Unless you invest directly in an investment, like buying shares in a company, most of the time you will be investing in a fund. The make-up of each fund varies from fund to fund.
The fund manager uses your money to choose and invest in the various components that make up the fund. For example, a UK equity fund may invest in the shares of UK companies only. Other funds may invest in a combination of assets (bonds and property for example).
Pooled funds
Pooled funds are very popular. These are collective investments where lots of people put their money into the same fund. You are buying a piece of the total pool. Investing in a pooled fund means you can benefit from reduced dealing costs and administration. Pooled funds tend to be either unit trusts or investment trusts.
Unit trust
A unit trust is an investment fund shared by lots of different investors. It is an 'open-ended fund' which means the fund gets bigger as more people invest and gets smaller as people withdraw their money. The fund is run by a fund manager who makes the investment decisions.
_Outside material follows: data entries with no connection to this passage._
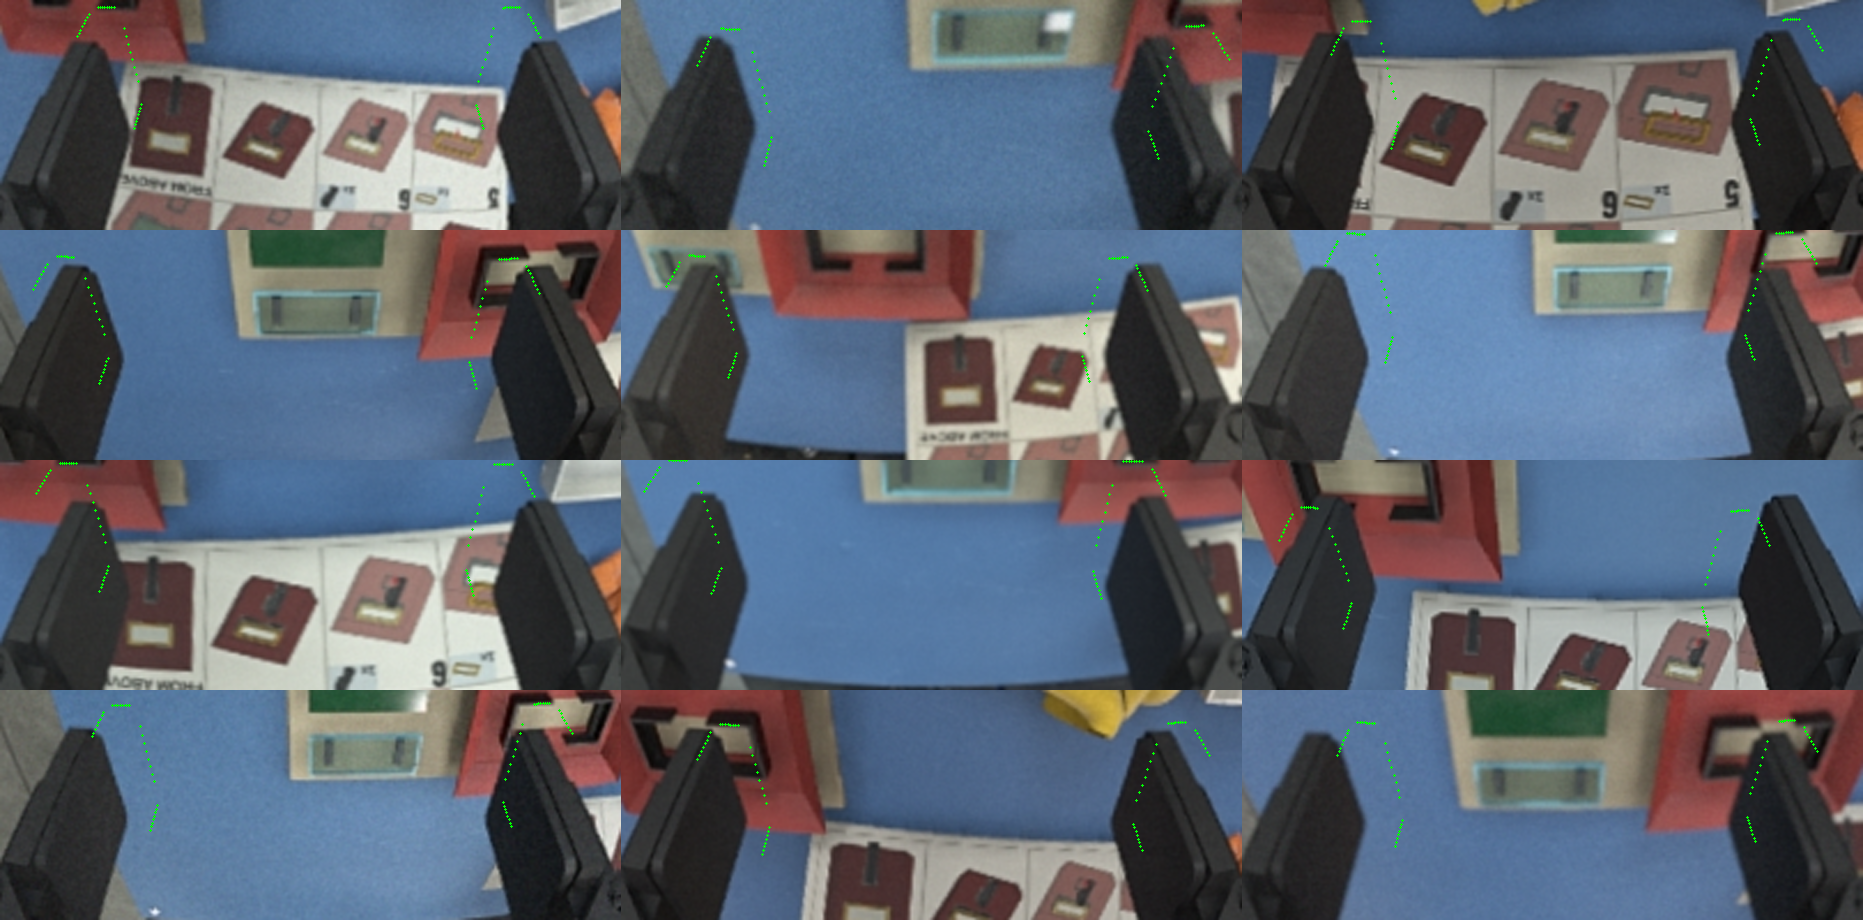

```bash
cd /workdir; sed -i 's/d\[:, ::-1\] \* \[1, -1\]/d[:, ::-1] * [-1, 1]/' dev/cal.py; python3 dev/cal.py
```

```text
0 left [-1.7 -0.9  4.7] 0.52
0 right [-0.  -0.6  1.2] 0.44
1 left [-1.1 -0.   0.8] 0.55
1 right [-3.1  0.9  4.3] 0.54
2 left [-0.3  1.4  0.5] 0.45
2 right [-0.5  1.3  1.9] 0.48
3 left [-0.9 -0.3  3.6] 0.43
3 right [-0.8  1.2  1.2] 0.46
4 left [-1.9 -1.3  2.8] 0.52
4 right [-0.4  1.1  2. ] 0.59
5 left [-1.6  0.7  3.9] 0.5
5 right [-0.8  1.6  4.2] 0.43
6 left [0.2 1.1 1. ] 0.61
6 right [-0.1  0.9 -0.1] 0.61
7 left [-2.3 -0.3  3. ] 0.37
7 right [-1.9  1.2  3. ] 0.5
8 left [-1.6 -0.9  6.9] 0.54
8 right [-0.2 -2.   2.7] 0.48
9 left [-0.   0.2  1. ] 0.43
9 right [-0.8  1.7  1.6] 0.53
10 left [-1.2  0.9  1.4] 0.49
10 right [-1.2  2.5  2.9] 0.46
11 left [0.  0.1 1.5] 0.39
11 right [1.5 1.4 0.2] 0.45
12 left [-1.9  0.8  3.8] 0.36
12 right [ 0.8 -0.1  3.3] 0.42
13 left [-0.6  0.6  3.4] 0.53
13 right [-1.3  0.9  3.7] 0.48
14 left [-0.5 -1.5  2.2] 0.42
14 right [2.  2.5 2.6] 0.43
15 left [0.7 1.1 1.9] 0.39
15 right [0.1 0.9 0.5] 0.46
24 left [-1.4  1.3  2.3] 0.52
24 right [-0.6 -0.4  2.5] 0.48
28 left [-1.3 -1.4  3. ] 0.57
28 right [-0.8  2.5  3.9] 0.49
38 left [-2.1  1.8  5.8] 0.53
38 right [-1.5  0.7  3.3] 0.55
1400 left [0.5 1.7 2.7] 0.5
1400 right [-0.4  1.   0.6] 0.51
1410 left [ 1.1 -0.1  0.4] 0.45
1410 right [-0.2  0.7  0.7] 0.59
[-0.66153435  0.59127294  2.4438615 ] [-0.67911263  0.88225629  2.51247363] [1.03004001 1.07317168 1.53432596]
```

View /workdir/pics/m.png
The fund is divided into segments called 'units'. Investors take a stake in the fund by buying these units. The price of a unit is based on the value of the investments the trust has invested in.
Investment trust
An investment trust is a company whose line of business is investing in other companies.
The investment trust company has shares and is quoted on the stock market. You take a stake in its fund by buying the shares of the company. It is a 'close-ended fund' because there are a set number of shares and this number does not change regardless of the number of investors.
Unit or investment trusts can be categorised according to the type or style of investments that they make:
Tracker funds
There is no fund manager actively choosing and switching shares in a tracker. Instead, the investments are chosen to move in line with a selected stock market index, such as the FTSE 100. Because there's no active management involved, charges are usually lower.
Specialist
A specialist fund invests in particular sectors, such as the Far East, or particular types of shares, such as small companies. These are suitable only if you are comfortable with higher risk.
Ethical and socially responsible
Ethical and socially responsible funds can be general or specialist funds, but some investments (for example, shares in defence companies) are excluded and others (say, shares in companies with good employment practices) are actively selected.
Sharia
A sharia fund is one which is compliant with Islamic laws on finance.